Manipulation amoureuse

Concrètement ? Le phénomène du lover boy agit comme un leurre par lequel les trafiquants d’êtres humains séduisent et exercent, sur des jeunes femmes fragiles, souvent en perte de liens familiaux et en voie de décrochage scolaire, un lien d’emprise amoureuse au moyen de promesses liées à la perspective d’un avenir romantique et illusoire, pour mieux l’acheminer ensuite dans les réseaux liés à la prostitution.

Après quelques semaines d’idylle, le lover boy lui demandera de se « sacrifier » en se prostituant au prétexte problèmes financiers temporaires ou de la nécessité de constituer un capital pour réaliser le « rêve commun » du couple. Prises dans une véritable spirale de dépendance psychique et affective, les jeunes femmes concernées sont peu conscientes de leur condition de victimes de la traite des êtres humains et éprouvent le plus grand mal à en sortir.

Il est, du reste, très commun qu’un proxénète lover boy ait plusieurs filles qui « travaillent » pour lui dans la prostitution organisée, lui permettant de tirer des revenus considérables de son activité criminelle.

Lire aussi >Meghan Markle, son soutien inattendu aux prostituées anglaises

Un phénomène très présent en Europe de l’Est

Des « lover boys » très répandu en Roumanie qui est l’un des principaux vecteurs de victimes de la traite des êtres humains en Belgique. L’actualité démontre toutefois que le piège est désormais aussi utilisé à l’encontre de jeunes filles résidant en Belgique et en France, comme en atteste notamment l’arrestation par la police en janvier 2020 de plusieurs membres d’une bande bruxelloise qui exploitaient sexuellement plusieurs jeune filles via des annonces mises en ligne et à qui l’une d’entre elles avait été vendue par son « petit ami » au réseau.
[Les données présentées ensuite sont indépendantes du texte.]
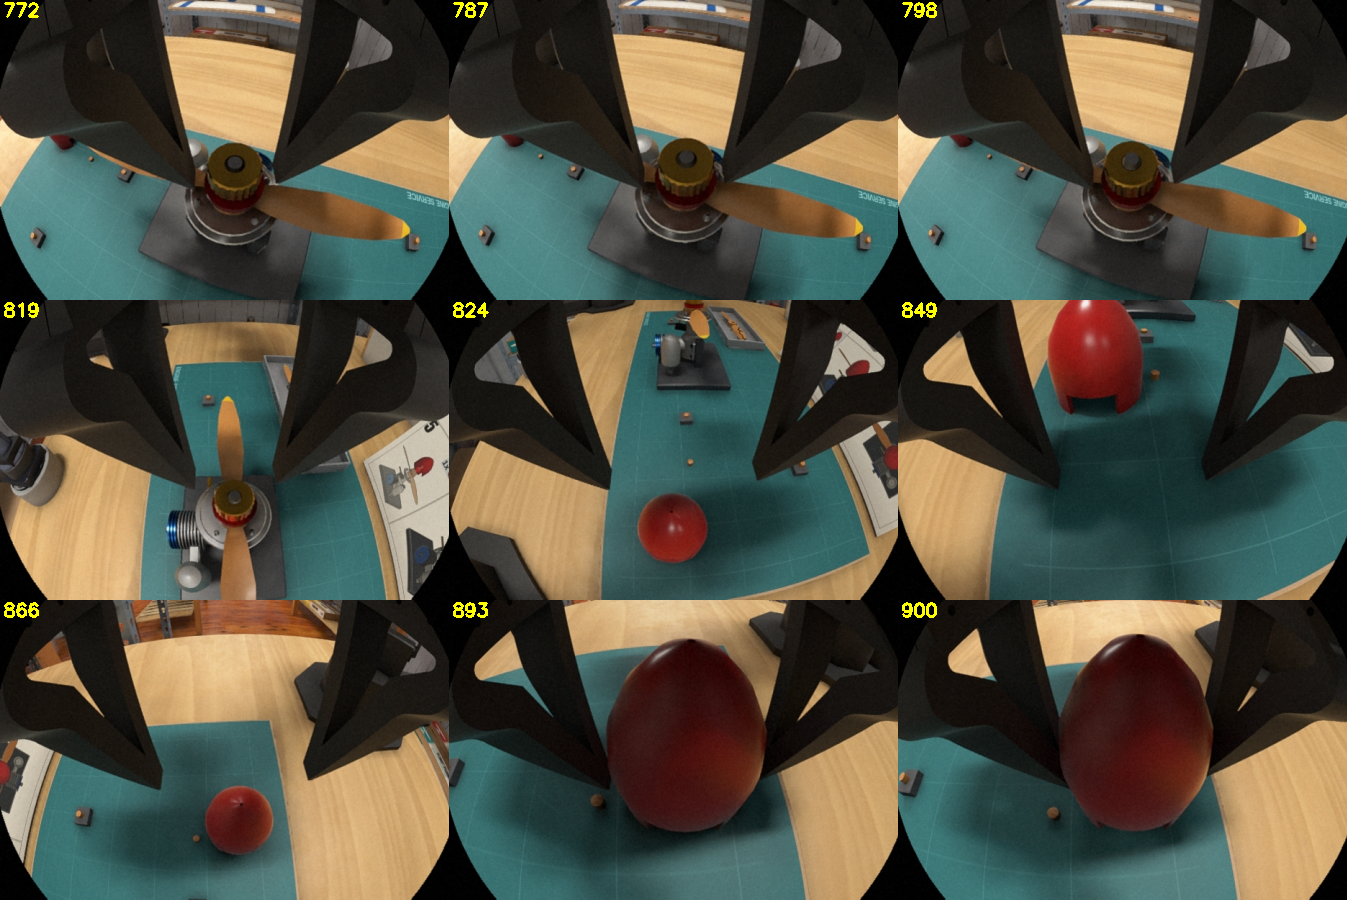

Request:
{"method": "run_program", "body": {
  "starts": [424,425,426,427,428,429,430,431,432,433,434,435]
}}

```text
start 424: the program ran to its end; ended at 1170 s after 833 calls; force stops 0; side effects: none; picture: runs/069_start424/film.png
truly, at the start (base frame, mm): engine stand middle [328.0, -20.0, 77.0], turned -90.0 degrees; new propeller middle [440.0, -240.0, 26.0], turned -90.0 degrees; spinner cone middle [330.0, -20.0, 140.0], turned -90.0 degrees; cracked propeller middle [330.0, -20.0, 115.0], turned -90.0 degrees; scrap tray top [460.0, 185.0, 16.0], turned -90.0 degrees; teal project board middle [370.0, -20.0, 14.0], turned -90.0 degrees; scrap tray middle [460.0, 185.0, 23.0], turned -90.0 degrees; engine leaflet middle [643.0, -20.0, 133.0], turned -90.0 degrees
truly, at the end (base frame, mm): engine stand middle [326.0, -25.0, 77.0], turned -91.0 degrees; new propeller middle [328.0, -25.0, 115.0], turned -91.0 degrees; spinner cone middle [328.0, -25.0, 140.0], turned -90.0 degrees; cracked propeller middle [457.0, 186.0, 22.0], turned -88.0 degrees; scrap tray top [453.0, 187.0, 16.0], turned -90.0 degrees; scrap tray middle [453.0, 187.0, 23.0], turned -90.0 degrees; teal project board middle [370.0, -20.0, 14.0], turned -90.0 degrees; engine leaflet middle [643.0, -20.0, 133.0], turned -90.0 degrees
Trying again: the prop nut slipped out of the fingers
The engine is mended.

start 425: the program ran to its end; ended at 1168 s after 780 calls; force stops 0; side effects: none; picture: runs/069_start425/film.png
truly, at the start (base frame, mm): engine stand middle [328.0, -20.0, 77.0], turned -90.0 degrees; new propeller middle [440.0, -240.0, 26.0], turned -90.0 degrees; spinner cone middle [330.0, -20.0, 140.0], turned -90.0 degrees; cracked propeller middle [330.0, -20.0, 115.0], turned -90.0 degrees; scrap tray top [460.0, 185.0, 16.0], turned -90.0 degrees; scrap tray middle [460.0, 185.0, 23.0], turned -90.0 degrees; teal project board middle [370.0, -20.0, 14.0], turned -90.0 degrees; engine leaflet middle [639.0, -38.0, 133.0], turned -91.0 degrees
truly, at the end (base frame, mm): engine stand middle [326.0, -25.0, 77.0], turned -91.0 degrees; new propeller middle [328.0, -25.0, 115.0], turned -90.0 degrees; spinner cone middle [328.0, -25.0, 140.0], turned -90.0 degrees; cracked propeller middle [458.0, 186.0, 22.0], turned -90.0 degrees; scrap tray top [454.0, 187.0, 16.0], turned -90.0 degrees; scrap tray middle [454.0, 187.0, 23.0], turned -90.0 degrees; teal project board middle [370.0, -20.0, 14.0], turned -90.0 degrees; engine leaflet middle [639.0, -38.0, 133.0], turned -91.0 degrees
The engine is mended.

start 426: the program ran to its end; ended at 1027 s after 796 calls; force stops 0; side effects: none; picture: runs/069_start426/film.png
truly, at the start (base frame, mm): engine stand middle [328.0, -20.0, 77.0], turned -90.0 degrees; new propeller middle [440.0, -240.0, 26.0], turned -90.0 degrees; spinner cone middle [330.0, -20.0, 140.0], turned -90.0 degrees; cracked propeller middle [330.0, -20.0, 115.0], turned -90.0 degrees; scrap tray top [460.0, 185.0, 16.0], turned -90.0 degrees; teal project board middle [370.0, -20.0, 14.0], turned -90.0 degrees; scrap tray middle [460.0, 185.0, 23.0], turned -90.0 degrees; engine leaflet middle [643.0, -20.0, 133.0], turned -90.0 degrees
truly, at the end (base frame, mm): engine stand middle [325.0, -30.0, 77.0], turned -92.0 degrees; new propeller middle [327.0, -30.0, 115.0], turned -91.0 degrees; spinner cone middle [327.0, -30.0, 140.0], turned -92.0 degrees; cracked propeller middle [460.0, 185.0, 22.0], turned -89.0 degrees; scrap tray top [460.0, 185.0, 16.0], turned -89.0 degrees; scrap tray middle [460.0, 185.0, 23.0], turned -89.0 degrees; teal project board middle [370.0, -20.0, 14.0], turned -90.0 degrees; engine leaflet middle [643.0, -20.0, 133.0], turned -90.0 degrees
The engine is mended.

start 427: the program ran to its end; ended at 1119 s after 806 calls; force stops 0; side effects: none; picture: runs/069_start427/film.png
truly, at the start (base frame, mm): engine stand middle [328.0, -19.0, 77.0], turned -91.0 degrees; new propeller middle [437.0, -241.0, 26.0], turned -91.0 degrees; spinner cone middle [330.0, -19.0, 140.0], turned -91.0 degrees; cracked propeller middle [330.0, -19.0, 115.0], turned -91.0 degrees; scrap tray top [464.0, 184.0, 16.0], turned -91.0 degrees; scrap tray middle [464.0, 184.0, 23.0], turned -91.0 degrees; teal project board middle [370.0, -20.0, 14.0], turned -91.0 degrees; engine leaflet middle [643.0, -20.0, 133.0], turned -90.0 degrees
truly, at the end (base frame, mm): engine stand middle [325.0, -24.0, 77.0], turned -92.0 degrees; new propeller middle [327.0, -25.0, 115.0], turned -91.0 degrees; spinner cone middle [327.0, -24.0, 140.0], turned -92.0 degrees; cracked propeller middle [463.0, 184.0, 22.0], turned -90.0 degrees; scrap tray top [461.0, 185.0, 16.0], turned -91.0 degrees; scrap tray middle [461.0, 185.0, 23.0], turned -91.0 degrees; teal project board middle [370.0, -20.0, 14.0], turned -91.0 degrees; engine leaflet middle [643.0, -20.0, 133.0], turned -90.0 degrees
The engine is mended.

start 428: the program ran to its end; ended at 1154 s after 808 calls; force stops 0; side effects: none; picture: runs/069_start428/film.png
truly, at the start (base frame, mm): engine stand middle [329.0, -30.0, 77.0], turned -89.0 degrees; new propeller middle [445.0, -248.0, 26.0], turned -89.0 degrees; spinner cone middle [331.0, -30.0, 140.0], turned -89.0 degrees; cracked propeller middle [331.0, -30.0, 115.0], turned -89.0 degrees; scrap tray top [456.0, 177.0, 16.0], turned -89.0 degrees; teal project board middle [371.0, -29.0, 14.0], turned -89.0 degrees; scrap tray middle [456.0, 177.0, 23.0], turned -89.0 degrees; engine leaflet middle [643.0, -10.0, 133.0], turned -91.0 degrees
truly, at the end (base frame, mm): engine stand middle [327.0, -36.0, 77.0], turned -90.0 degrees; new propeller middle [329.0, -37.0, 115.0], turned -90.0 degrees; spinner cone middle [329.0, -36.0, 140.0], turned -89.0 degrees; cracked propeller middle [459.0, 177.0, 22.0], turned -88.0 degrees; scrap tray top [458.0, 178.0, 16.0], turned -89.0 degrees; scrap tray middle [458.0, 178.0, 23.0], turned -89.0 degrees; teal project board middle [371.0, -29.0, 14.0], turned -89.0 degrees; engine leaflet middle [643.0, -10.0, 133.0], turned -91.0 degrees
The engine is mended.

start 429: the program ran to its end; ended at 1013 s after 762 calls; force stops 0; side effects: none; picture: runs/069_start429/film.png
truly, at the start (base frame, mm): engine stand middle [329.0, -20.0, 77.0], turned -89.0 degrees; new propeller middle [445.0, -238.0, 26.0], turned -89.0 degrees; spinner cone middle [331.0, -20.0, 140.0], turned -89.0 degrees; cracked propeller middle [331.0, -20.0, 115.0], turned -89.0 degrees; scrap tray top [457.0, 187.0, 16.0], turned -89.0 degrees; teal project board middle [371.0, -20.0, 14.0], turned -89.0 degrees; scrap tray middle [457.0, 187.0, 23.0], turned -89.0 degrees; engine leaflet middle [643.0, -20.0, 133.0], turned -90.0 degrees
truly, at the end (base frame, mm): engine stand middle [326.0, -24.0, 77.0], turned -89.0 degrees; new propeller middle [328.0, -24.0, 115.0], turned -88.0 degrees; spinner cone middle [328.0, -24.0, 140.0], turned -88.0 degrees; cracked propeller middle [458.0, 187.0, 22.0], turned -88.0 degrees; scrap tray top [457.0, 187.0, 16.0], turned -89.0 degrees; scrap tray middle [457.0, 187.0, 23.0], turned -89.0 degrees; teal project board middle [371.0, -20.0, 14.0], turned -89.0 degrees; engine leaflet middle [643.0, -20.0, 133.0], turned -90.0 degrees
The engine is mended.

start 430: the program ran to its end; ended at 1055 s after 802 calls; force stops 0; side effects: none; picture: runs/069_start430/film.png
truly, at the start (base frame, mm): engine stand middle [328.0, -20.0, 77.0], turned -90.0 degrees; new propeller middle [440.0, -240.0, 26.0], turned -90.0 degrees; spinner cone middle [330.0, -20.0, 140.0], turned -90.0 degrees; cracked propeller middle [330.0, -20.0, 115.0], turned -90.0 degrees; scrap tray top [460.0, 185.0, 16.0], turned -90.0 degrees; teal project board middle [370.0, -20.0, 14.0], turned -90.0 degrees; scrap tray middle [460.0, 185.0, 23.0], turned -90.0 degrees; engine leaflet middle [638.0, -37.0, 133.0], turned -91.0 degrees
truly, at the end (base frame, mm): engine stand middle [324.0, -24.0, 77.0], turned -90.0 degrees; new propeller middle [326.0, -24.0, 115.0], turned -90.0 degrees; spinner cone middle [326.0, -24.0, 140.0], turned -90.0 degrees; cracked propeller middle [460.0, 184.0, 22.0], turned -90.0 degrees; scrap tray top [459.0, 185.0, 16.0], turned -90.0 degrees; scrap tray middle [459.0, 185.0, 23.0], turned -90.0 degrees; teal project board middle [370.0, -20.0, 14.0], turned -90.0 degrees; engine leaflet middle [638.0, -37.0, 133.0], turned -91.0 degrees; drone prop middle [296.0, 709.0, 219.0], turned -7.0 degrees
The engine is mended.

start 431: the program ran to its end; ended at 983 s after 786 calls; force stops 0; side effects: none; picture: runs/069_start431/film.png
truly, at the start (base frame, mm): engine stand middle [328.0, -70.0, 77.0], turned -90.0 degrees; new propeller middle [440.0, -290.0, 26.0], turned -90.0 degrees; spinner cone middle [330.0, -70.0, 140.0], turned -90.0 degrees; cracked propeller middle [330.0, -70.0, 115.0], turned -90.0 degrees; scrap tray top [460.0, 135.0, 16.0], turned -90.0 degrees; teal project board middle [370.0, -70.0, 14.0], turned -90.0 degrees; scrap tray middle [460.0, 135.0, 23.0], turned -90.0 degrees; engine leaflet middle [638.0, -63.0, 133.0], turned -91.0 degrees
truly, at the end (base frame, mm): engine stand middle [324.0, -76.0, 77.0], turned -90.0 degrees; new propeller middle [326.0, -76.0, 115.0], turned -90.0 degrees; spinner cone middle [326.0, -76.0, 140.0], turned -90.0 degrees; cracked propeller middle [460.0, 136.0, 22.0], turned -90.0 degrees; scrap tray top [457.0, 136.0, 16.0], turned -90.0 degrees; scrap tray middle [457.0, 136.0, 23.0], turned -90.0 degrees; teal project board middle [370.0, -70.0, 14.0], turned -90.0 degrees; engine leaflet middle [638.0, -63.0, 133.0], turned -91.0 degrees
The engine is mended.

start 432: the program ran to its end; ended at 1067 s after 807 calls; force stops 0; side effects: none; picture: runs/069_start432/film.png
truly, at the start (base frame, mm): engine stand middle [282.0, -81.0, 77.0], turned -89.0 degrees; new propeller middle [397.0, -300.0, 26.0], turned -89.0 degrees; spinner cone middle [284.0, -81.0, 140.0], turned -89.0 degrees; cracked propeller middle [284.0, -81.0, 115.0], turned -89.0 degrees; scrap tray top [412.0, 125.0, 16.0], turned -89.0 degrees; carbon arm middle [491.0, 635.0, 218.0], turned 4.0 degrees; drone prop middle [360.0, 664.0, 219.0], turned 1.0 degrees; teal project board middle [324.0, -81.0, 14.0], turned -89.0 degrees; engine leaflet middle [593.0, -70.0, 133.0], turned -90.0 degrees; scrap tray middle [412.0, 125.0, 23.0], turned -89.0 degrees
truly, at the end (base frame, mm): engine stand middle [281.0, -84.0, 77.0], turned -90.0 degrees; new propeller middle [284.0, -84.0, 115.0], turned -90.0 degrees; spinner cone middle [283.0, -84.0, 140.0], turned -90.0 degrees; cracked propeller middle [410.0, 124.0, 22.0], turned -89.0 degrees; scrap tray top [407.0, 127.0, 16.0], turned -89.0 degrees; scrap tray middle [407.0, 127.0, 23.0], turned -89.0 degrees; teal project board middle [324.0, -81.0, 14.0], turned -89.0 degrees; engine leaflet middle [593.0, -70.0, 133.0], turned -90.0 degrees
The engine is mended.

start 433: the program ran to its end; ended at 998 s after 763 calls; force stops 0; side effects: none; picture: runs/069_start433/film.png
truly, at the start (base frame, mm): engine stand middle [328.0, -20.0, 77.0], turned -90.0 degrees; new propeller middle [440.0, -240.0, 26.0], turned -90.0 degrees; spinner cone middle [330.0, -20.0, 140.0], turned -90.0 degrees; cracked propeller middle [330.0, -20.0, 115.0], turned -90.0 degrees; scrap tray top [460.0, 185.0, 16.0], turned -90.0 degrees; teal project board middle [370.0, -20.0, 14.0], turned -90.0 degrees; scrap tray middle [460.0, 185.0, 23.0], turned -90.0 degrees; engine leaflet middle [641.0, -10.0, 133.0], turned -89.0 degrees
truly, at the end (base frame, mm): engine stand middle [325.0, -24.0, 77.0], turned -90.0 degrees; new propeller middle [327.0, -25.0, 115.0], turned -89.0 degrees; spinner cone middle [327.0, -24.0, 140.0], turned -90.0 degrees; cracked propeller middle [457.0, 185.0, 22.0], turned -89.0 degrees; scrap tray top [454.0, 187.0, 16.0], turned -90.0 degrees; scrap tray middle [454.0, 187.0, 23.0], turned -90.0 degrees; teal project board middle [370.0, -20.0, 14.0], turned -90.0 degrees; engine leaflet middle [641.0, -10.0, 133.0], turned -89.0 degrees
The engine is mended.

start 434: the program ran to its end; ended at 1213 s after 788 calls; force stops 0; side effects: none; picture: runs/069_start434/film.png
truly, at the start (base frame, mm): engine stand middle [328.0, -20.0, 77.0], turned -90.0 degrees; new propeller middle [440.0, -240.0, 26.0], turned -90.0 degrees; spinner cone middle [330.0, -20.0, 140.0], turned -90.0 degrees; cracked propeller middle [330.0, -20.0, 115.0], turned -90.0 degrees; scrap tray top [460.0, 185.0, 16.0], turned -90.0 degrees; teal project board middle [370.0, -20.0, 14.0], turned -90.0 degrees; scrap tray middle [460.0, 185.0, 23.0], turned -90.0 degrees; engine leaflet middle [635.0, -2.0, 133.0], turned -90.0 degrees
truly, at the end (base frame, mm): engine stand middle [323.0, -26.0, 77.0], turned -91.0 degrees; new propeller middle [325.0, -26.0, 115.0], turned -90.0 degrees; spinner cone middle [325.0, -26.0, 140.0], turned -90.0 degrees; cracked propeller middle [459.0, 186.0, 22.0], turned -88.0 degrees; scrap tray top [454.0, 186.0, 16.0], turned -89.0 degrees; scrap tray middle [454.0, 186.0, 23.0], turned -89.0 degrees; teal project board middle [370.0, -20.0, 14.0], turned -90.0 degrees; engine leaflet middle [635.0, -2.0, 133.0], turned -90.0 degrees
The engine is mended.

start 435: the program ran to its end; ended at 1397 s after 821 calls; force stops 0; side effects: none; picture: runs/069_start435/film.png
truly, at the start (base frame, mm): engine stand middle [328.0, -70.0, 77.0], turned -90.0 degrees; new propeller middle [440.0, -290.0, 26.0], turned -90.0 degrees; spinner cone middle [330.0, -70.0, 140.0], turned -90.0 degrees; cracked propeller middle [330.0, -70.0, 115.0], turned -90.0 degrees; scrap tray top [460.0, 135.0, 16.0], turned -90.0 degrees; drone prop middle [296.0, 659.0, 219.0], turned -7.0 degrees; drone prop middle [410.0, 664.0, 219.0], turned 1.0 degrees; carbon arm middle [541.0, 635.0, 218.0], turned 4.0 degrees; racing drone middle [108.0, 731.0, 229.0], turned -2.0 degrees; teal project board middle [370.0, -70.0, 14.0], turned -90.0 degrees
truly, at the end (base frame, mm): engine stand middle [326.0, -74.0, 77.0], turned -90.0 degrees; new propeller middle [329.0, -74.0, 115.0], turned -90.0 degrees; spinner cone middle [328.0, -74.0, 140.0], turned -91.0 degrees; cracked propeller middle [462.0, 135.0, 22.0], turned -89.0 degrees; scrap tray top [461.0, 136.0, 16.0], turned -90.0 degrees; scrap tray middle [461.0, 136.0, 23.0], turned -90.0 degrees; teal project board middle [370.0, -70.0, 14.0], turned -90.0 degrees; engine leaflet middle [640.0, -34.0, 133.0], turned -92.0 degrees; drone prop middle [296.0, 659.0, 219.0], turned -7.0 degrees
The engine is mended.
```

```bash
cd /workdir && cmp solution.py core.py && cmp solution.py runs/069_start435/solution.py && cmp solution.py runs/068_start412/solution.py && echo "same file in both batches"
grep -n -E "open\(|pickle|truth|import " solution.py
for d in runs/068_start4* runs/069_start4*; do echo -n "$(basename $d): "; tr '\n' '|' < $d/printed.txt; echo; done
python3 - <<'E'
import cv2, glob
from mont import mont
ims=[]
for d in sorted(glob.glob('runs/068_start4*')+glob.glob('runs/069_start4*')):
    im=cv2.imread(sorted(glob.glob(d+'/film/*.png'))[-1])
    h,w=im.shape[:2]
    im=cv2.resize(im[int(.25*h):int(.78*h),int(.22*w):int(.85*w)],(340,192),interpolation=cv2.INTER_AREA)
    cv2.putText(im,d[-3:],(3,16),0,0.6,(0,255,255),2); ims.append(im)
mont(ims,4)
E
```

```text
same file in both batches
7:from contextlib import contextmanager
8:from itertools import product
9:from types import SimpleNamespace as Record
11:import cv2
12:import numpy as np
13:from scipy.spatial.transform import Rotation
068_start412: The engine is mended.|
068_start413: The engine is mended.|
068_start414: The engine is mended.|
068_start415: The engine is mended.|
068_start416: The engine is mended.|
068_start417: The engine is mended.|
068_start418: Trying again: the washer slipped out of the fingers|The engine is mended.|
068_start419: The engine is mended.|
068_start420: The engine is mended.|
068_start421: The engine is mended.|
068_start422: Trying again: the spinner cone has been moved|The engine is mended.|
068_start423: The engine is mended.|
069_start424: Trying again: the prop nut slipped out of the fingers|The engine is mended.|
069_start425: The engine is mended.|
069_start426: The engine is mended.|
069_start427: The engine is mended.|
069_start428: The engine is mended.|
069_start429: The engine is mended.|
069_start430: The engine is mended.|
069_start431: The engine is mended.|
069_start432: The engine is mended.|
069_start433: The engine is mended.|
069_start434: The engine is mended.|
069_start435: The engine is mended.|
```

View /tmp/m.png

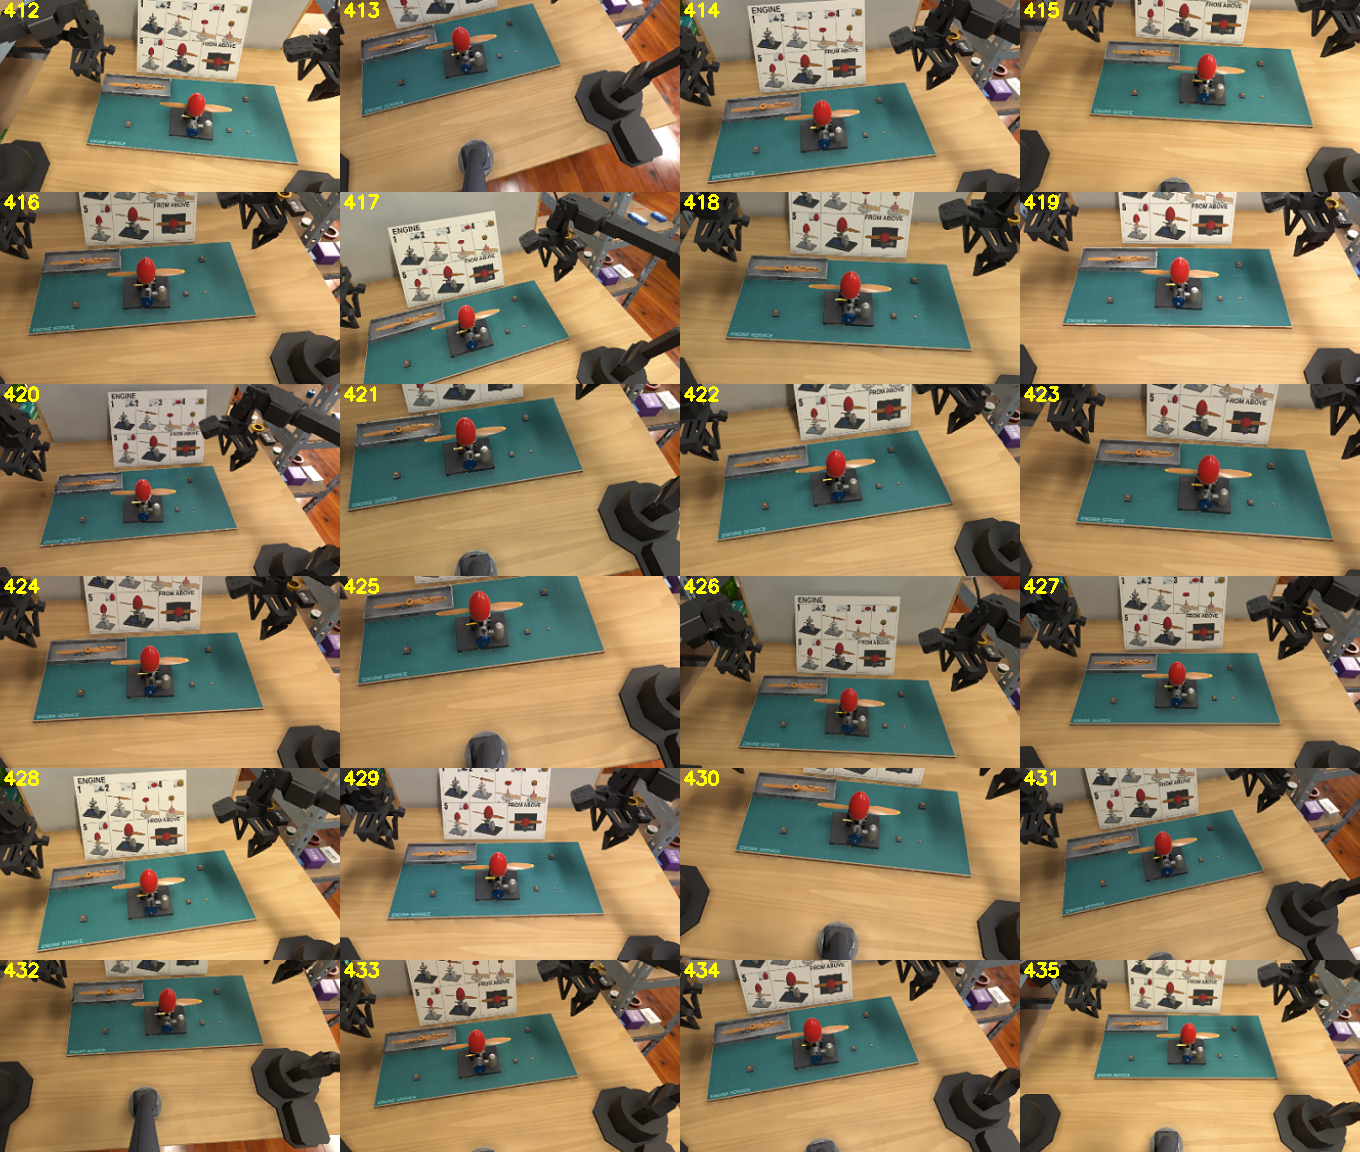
Suite à la crise sanitaire et économique provoquée par le Covid-19, la Fondation Samilia redoute que l’isolement social de certaines jeunes-filles constitue une aubaine pour les trafiquants et aboutisse à une augmentation inquiétante de la traite des êtres humains, notamment aux fins d’exploitation sexuelle. De ce fait, l’information du public et la prévention opérée à destination des publics à risques sont indispensables pour lutter efficacement contre cette forme de criminalité et de violence sexuelle.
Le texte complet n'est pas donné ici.